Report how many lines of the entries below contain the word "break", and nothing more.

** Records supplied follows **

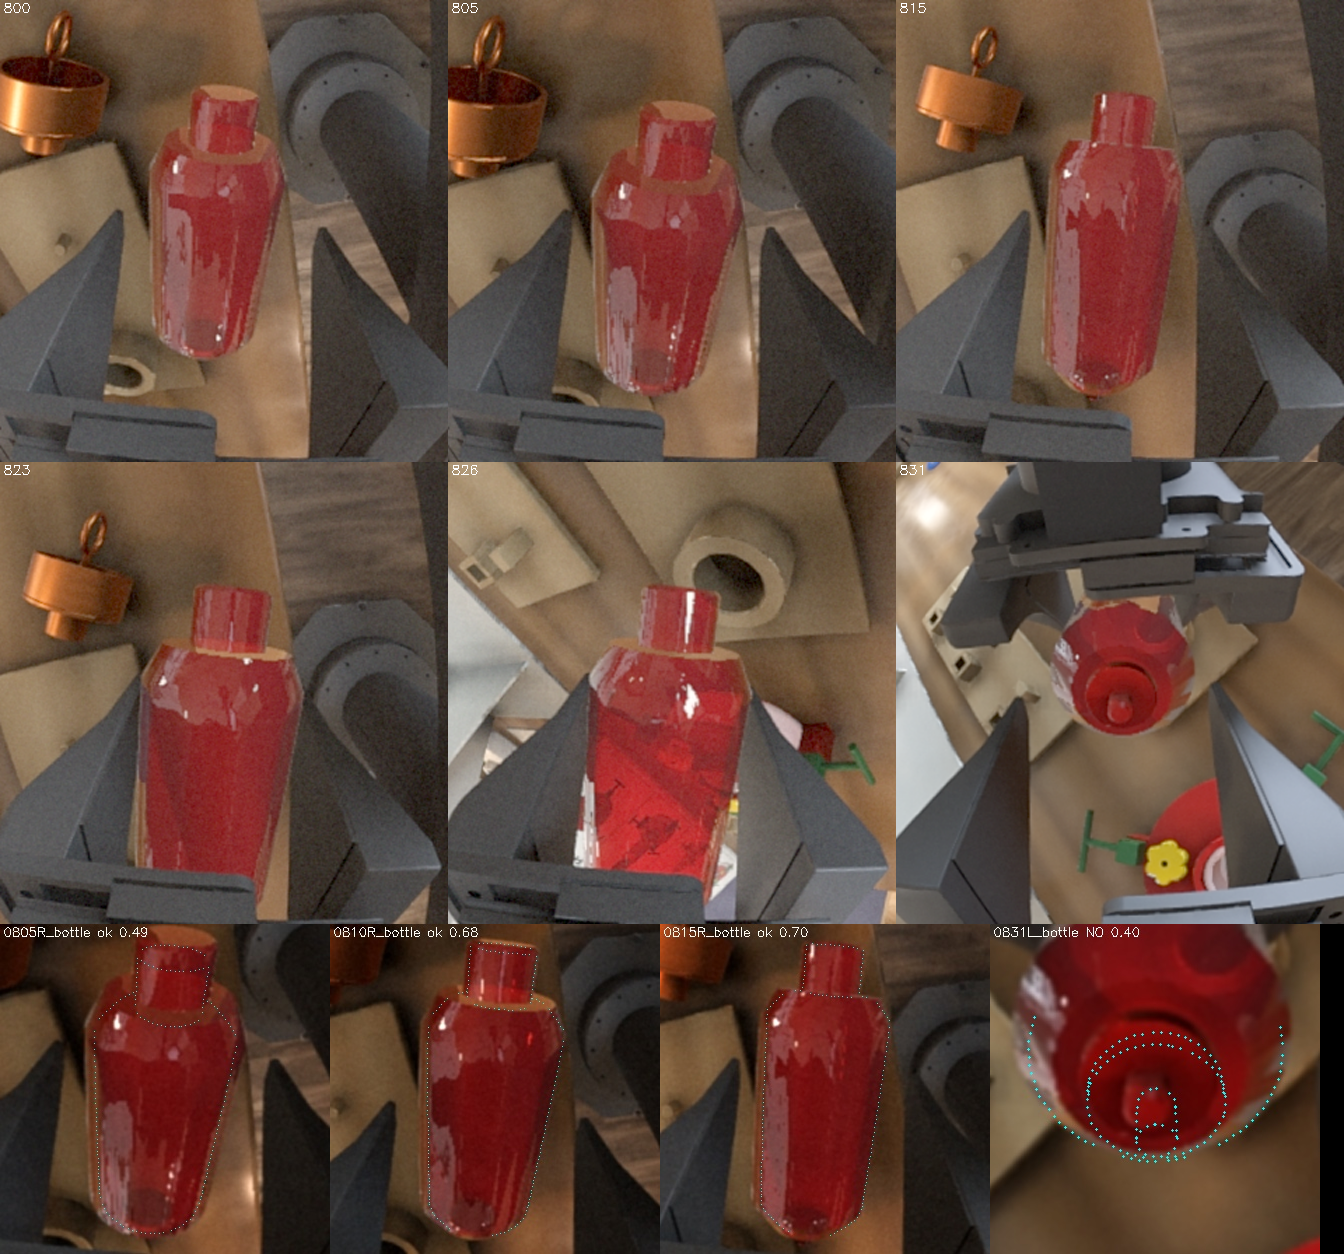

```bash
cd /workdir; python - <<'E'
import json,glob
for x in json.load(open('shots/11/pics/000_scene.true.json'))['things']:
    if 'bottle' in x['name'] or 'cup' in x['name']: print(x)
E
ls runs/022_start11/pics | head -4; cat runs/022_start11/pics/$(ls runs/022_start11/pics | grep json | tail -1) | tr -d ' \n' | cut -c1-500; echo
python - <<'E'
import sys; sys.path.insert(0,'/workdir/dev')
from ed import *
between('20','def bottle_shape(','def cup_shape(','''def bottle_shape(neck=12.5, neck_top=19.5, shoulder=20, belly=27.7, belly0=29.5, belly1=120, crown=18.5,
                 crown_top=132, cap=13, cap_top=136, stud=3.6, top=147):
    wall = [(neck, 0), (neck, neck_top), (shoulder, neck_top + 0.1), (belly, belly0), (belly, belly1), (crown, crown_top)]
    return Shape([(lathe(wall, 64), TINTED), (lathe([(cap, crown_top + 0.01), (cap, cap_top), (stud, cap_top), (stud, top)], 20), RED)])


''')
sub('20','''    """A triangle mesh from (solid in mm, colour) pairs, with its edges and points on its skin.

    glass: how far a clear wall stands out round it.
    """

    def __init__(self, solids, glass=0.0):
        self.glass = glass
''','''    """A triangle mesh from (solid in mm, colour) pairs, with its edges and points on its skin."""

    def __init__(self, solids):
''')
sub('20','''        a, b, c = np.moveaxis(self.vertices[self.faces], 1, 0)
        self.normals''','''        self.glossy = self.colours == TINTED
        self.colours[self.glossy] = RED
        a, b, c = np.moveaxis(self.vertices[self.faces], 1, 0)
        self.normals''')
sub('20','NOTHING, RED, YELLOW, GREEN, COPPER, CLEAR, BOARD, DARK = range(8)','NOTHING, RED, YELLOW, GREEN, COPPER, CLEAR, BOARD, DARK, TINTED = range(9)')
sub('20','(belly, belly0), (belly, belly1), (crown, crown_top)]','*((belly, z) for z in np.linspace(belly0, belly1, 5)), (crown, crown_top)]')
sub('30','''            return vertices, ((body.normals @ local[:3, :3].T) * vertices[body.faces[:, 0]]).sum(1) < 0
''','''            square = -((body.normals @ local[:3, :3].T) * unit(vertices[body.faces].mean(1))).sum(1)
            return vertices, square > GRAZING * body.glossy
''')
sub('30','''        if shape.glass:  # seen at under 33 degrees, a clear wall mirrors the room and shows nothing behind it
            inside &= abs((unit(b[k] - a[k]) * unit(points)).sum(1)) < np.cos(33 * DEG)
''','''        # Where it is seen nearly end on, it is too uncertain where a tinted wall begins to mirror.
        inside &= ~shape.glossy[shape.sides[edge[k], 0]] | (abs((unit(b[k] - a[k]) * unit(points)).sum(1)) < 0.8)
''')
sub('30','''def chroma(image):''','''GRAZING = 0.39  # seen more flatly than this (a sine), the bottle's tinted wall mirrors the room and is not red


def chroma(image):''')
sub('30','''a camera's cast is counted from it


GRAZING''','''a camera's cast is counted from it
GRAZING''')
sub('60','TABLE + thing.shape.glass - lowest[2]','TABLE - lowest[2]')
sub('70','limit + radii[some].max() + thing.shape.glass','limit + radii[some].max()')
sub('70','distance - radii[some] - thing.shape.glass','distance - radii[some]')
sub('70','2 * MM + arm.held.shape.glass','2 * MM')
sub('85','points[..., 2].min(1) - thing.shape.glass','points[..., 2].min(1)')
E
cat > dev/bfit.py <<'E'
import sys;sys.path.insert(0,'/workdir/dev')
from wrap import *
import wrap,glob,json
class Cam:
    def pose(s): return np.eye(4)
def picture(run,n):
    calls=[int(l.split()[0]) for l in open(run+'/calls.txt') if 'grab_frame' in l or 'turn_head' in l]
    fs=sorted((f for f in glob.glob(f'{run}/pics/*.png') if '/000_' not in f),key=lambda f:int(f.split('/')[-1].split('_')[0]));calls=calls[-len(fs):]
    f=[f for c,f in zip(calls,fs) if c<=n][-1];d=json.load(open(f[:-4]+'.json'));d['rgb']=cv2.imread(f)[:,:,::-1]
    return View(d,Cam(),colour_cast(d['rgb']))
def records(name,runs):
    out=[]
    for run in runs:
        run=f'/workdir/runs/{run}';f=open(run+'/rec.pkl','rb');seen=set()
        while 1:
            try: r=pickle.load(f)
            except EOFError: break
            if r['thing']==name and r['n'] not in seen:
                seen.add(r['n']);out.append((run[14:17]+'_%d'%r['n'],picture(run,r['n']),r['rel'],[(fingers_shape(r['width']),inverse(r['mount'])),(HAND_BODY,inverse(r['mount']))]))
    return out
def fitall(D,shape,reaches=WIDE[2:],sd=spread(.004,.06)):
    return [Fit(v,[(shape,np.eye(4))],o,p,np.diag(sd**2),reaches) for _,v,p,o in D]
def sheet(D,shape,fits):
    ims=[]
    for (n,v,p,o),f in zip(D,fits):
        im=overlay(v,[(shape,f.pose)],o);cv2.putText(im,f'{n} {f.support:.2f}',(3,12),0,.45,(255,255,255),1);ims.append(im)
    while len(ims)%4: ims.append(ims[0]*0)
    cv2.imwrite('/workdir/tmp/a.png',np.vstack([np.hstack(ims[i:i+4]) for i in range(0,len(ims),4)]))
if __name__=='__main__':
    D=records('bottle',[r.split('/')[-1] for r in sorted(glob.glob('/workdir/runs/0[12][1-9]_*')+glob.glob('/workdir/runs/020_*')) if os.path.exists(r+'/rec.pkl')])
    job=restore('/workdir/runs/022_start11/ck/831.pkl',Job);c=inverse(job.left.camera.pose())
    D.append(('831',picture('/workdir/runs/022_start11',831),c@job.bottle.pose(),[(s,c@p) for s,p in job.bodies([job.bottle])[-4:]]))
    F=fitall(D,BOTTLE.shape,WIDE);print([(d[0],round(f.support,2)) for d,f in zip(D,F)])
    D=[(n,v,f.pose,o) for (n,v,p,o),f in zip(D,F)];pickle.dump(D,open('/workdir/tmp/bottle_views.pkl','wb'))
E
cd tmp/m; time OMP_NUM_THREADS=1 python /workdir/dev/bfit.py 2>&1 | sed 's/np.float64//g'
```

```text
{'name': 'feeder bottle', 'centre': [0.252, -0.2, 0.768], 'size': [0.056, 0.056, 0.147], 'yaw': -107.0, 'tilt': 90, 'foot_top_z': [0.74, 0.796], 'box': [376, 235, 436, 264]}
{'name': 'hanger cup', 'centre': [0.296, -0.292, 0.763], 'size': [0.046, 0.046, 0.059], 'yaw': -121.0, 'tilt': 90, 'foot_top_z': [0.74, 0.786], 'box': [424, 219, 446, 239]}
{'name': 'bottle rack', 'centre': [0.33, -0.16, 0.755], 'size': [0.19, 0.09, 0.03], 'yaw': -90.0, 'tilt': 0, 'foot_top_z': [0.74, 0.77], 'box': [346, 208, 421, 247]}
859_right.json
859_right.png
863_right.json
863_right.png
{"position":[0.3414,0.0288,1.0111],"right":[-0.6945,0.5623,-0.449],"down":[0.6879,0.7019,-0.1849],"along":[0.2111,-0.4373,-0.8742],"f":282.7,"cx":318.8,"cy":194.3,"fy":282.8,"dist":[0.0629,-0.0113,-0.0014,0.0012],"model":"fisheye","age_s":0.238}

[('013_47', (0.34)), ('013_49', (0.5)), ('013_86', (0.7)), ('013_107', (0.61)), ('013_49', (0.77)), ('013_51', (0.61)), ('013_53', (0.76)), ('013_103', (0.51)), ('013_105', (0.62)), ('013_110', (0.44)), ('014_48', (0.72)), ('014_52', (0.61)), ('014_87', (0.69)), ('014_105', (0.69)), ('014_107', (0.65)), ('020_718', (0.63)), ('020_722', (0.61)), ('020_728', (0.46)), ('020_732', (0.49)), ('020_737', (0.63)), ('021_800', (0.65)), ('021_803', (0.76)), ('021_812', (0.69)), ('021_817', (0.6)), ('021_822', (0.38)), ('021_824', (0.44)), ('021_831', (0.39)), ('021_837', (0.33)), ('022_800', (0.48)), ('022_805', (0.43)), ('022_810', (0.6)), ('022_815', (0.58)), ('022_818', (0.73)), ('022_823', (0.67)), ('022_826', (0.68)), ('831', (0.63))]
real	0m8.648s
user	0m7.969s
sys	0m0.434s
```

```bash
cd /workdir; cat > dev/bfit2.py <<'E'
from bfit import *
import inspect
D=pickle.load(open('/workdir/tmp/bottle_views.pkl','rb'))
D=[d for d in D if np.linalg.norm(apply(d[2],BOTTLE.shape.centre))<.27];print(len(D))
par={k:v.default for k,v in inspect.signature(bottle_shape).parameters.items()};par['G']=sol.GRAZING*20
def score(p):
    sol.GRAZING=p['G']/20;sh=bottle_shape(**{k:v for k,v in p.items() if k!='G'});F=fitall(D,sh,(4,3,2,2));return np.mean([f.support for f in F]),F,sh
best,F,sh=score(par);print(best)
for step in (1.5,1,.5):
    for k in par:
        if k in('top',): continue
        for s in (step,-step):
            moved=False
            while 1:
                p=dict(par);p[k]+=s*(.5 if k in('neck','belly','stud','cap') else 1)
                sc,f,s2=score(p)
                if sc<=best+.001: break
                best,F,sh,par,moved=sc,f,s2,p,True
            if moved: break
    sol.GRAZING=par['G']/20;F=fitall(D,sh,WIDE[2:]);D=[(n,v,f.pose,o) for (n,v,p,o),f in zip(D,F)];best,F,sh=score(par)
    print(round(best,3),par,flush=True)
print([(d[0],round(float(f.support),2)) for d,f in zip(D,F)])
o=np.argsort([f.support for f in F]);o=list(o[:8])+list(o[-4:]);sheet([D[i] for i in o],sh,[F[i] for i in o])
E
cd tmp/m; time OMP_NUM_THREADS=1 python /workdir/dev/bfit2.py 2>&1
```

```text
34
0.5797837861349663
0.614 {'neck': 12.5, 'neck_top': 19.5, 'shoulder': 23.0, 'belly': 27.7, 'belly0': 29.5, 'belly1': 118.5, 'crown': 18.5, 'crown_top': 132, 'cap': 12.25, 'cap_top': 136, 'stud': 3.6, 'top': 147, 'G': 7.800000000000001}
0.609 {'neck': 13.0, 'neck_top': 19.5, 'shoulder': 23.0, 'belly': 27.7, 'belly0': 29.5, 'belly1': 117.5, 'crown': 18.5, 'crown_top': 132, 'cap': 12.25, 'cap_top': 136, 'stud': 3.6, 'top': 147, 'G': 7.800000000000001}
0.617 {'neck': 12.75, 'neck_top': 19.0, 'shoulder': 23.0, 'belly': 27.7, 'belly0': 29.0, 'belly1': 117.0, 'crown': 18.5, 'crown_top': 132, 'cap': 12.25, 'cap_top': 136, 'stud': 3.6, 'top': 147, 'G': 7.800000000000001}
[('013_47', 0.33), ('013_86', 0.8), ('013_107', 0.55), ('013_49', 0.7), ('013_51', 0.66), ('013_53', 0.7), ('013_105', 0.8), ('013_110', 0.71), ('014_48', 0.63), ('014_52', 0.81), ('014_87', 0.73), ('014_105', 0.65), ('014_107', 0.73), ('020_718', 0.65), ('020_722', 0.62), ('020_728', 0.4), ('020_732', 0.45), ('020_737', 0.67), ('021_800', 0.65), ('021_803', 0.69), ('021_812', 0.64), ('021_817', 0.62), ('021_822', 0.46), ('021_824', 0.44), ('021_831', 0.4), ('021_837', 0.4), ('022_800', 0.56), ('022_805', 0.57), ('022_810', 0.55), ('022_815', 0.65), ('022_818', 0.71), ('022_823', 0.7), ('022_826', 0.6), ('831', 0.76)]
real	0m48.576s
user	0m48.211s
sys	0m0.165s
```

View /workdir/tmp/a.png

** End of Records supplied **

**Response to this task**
3